Dreams as Visitation
Modern Western culture treats dreams as psychological phenomena — the brain processing memories, emotions, and anxieties during sleep. Chinese folk tradition treats dreams as encounters.
When you dream of a dead relative, they are visiting you. When you dream of a stranger, a spirit is testing you. When you have a nightmare, something is attacking you. The dream world is not inside your head. It is a parallel space where the boundaries between the living and the dead, the human and the supernatural, are thin.
The Dream-Entering Fox
Fox spirits in Chinese folklore can enter dreams. This is one of their most feared abilities, because it means there is no safe space — you cannot escape a fox spirit by going to sleep. If anything, sleep makes you more vulnerable.
In the Liaozhai Zhiyi, several stories feature fox spirits who seduce men through dreams. The man experiences what feels like a real romantic encounter, but he wakes exhausted, drained of vitality. Over time, the dream visits weaken him physically — the fox is feeding on his life force through the dream connection.
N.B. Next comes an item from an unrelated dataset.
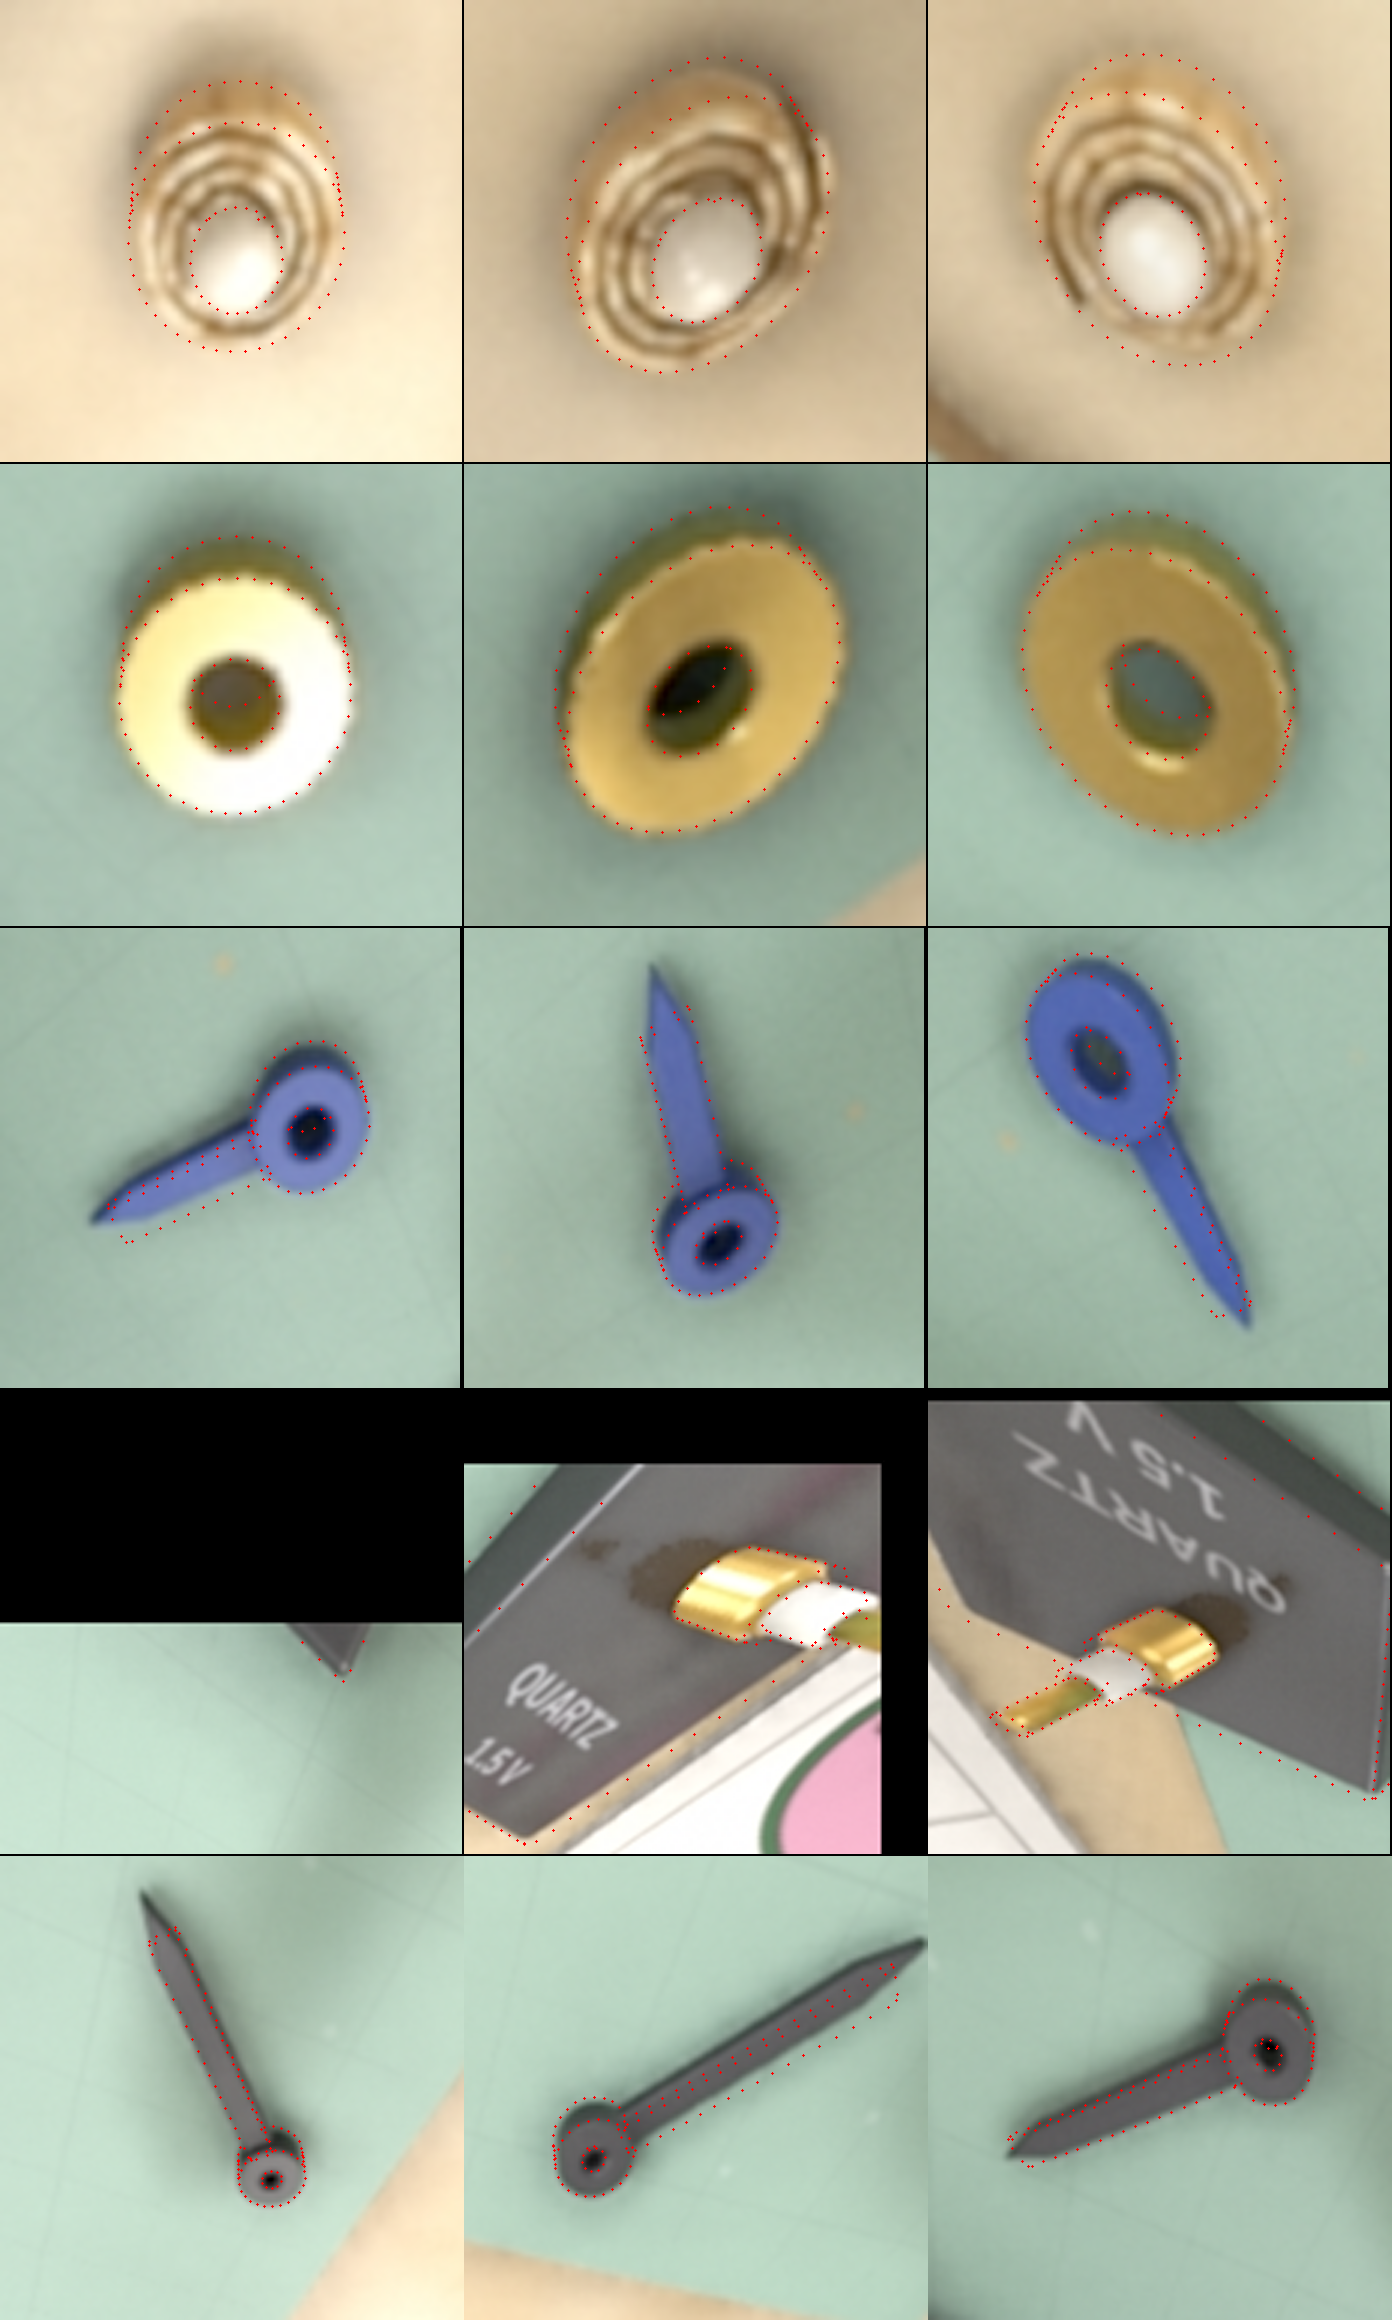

This is a metaphor for addiction, obsession, and the way desire can consume you even when the object of desire is not physically present. The fox spirit does not need to be in the room. She just needs to be in your head.
Nightmare Demons
Chinese folklore identifies specific entities responsible for nightmares:
The Nightmare Ghost (魇鬼, yǎn guǐ) sits on your chest while you sleep, causing the sensation of paralysis and suffocation. This is the Chinese explanation for sleep paralysis — a phenomenon that occurs across cultures but is interpreted differently in each.
The Dream-Eating Tapir (貘, mò) is a mythical creature that feeds on nightmares. Unlike most dream entities, the tapir is benevolent — it eats your bad dreams, leaving you with peaceful sleep. Images of the tapir were traditionally placed near beds as protective charms.
Prophetic Dreams
Chinese tradition takes prophetic dreams seriously. The Zhouyi (Book of Changes) includes dream interpretation methods. Imperial courts employed dream interpreters. And Chinese literature is full of dreams that predict the future — sometimes accurately, sometimes misleadingly.
The most famous prophetic dream in Chinese literature is the "Dream of the Red Chamber" — the title of China's greatest novel refers to a dream in which the protagonist sees the fates of all the women in his life inscribed on golden registers. He does not understand the prophecy until it is too late.
The Modern Persistence
Dream interpretation remains popular in China. Online dream dictionaries attract millions of visitors. The phrase "周公解梦" (Zhōugōng jiěmèng — "Duke of Zhou interprets dreams") is one of the most searched terms on Chinese internet.
The Duke of Zhou was a historical figure from the 11th century BCE who supposedly wrote a dream interpretation guide. Whether he actually did is irrelevant — his name has become synonymous with dream interpretation in Chinese culture, and the tradition he supposedly founded is alive and well three thousand years later.